That incident will probably deter some of the remaining professors who might think about looking carefully at the competence of student writing.
It’s bad enough that professors whose job isn’t supposed to be teaching students how to write avoid doing so, but far worse that many of those who are expected to teach writing have spent years in the opium den of “compositionism.” A recent article by Jeffrey Zorn (published by the National Association of Scholars in its journal Academic Questions), English Compositionism As Fraud and Failure, explains exactly how what used to be the straight forward business of teaching students how to write English well was turned into a laughingstock by academic “experts.”
Back in the dark ages, Zorn reports, writing professors used “stifling pedagogy” that called for them to “slash away at mechanical errors and less than elegant wordings.” Doing that was bad. It shut down their students’ creativity and individuality, while wasting time on fuddy-duddy rules. But in the 60s and 70s, composition theorists led a revolution that threw out the harsh, oppressive ideas of the past and replaced them with fresh new ideas, such as that students have a “right to their own language.”
If employers wonder why so many of the students they consider for jobs are incompetent in communications, the reason is that teaching good, clear writing is no longer thought important by most of the professors now charged with writing instruction. Zorn writes, “Even as weaker student-writers were entering college needing as much no-nonsense instruction as we could give them, the profession was losing itself in blathering on the shameful level of Janice Lauer’s ‘Lyotardian discontinuous, catastrophic, nonrectifiable and paradoxical paralogy.’”
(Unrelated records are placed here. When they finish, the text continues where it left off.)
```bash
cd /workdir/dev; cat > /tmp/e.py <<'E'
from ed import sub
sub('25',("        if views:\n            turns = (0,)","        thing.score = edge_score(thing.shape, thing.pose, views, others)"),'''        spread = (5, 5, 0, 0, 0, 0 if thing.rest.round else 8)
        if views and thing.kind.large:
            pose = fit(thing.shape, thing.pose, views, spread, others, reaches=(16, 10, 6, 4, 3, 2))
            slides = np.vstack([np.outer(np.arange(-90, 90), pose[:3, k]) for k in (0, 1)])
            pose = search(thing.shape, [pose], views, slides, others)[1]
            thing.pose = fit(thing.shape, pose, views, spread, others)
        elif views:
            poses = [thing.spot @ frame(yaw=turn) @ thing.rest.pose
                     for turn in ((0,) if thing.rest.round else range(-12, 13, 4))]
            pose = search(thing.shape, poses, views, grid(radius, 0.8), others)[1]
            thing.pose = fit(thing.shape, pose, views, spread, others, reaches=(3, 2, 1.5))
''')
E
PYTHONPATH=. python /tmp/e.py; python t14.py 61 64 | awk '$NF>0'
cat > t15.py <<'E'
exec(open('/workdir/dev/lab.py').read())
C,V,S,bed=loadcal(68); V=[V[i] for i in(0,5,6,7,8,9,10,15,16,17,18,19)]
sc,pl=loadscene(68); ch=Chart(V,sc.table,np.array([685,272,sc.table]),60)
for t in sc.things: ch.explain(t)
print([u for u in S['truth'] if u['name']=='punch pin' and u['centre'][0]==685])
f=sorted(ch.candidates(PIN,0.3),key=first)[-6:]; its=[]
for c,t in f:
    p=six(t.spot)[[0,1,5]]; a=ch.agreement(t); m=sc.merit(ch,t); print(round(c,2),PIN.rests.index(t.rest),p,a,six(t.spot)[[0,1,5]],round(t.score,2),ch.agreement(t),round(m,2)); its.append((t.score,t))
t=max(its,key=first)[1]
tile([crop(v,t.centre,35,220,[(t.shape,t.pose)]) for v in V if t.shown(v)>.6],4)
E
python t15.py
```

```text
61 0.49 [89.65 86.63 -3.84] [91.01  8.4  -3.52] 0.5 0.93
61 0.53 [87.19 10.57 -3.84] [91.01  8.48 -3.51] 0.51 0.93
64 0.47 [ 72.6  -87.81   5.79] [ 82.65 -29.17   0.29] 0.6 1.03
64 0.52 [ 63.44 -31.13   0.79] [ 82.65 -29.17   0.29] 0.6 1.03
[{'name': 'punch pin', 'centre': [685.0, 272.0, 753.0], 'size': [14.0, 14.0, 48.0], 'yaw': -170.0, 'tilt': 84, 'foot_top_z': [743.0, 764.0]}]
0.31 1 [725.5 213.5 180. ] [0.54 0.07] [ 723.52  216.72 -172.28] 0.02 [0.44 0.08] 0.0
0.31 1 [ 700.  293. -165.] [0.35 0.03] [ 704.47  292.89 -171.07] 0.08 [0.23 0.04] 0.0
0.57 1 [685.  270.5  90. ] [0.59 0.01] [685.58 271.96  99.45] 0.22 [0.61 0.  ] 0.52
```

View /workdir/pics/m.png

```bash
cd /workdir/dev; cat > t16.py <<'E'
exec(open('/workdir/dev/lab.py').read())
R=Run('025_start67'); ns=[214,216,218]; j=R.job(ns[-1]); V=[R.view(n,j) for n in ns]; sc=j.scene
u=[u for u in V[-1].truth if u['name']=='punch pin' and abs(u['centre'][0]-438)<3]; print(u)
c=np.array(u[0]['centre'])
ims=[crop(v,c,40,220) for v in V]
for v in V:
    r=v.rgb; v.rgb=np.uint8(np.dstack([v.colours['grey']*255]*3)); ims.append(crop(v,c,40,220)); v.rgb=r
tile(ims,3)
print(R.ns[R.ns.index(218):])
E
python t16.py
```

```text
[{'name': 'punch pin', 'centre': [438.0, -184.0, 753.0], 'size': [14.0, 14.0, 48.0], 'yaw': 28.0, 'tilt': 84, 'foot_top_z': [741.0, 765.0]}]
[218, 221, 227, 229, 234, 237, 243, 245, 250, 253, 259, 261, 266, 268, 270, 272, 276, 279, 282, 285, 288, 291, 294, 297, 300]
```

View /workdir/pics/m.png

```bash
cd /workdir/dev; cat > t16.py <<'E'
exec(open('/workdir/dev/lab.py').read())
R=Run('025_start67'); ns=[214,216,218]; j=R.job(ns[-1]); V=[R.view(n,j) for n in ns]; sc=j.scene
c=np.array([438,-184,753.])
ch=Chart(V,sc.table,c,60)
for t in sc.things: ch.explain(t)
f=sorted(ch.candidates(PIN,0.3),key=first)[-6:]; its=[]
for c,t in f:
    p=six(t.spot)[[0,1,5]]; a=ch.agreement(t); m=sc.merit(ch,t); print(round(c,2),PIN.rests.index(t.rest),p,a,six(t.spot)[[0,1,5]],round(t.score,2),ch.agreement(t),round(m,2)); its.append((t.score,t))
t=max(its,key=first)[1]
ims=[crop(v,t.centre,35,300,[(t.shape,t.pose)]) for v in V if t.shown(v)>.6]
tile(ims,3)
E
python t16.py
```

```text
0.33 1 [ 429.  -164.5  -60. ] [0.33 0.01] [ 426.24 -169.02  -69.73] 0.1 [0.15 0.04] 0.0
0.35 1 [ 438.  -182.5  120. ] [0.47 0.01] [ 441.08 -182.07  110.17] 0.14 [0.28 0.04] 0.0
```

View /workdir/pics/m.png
In sum, college graduates can’t write decently because their instructors are so full of enthusiasm over silly academic fads that their students never learn how to write a coherent paragraph. For every John Maguire or Jeff Zorn who works with students to help them use English clearly, there are dozens of composition professors who believe that doing so is merely “stifling pedagogy.”
Given the importance that employers attach to good communication skills, this situation appears to open up a good opportunity for an “edupreneur”—to come up with a program that’s guaranteed to leave students with those skills. The market is crying out for that.